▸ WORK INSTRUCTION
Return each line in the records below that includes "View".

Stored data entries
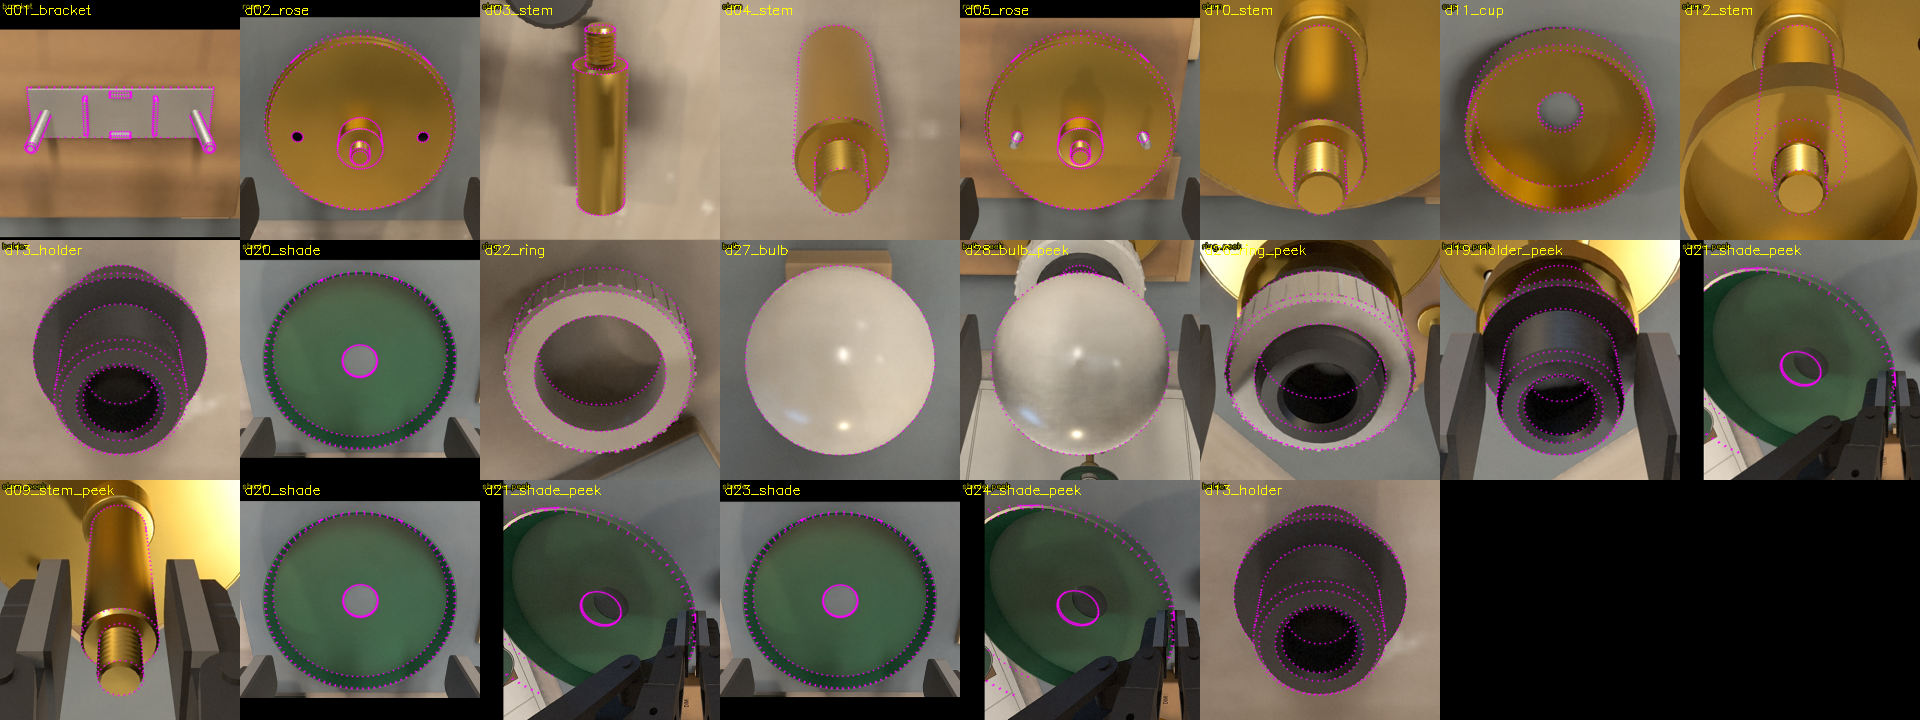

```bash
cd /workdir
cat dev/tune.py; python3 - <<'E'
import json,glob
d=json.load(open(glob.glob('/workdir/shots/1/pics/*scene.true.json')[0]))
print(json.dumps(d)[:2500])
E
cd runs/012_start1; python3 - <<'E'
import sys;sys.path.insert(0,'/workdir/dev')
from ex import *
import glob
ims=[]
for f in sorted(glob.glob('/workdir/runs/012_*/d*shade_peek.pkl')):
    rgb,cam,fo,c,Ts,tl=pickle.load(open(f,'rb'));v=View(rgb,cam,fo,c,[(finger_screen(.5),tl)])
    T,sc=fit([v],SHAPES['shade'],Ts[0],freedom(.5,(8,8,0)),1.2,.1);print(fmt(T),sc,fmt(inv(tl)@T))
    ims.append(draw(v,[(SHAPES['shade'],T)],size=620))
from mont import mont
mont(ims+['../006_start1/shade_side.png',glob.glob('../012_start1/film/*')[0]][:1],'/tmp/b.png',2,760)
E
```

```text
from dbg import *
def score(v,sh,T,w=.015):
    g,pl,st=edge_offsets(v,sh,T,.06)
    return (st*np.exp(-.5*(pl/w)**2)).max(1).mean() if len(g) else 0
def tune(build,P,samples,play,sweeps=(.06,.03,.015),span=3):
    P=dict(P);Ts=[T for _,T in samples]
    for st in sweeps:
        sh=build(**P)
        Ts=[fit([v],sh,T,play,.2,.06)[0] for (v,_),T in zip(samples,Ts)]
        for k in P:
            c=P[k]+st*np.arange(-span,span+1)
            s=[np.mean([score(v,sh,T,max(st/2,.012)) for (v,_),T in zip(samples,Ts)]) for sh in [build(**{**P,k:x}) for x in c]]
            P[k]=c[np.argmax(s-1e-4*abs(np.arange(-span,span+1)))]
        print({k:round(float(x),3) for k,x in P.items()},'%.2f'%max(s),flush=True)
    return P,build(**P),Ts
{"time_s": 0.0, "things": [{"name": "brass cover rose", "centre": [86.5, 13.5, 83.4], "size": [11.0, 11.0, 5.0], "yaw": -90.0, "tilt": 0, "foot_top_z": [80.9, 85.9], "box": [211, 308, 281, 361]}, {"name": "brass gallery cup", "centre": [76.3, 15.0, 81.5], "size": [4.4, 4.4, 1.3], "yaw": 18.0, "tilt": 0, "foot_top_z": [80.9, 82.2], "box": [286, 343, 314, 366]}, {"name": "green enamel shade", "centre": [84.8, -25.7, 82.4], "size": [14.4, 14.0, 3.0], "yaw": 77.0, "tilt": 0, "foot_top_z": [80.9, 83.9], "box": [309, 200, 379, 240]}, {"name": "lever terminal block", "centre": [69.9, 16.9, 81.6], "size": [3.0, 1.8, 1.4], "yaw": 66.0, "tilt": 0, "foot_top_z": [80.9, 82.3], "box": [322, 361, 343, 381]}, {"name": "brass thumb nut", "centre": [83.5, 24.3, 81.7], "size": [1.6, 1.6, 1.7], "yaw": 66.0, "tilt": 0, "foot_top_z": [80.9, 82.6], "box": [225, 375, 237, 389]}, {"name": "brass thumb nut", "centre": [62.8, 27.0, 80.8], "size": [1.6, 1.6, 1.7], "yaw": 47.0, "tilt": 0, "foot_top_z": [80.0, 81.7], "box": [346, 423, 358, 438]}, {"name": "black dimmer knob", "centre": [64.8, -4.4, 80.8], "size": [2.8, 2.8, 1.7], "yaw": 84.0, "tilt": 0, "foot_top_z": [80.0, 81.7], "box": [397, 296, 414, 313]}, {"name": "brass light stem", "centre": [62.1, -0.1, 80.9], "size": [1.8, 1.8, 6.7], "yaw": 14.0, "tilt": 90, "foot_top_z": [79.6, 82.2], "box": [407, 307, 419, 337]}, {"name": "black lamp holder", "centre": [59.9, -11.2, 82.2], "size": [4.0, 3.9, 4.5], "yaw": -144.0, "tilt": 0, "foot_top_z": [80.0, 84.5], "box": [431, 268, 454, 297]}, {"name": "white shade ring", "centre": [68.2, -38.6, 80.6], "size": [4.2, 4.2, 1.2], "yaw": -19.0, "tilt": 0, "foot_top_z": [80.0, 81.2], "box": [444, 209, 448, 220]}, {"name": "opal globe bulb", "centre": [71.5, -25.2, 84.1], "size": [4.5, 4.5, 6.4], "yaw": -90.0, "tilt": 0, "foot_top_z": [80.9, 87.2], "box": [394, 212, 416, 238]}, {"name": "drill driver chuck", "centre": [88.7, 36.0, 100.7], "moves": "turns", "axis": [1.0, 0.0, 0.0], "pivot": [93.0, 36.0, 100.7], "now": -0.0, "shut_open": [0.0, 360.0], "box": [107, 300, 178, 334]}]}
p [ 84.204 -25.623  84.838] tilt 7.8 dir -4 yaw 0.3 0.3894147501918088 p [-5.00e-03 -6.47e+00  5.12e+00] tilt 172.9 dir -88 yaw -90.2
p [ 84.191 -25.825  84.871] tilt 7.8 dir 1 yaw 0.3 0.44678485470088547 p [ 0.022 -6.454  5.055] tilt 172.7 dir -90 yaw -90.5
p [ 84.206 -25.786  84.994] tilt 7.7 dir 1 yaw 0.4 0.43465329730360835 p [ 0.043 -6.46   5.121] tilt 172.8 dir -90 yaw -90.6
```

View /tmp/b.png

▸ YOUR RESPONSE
    rgb,cam,fo,c,Ts,tl=pickle.load(open(f,'rb'));v=View(rgb,cam,fo,c,[(finger_screen(.5),tl)])
View /tmp/b.png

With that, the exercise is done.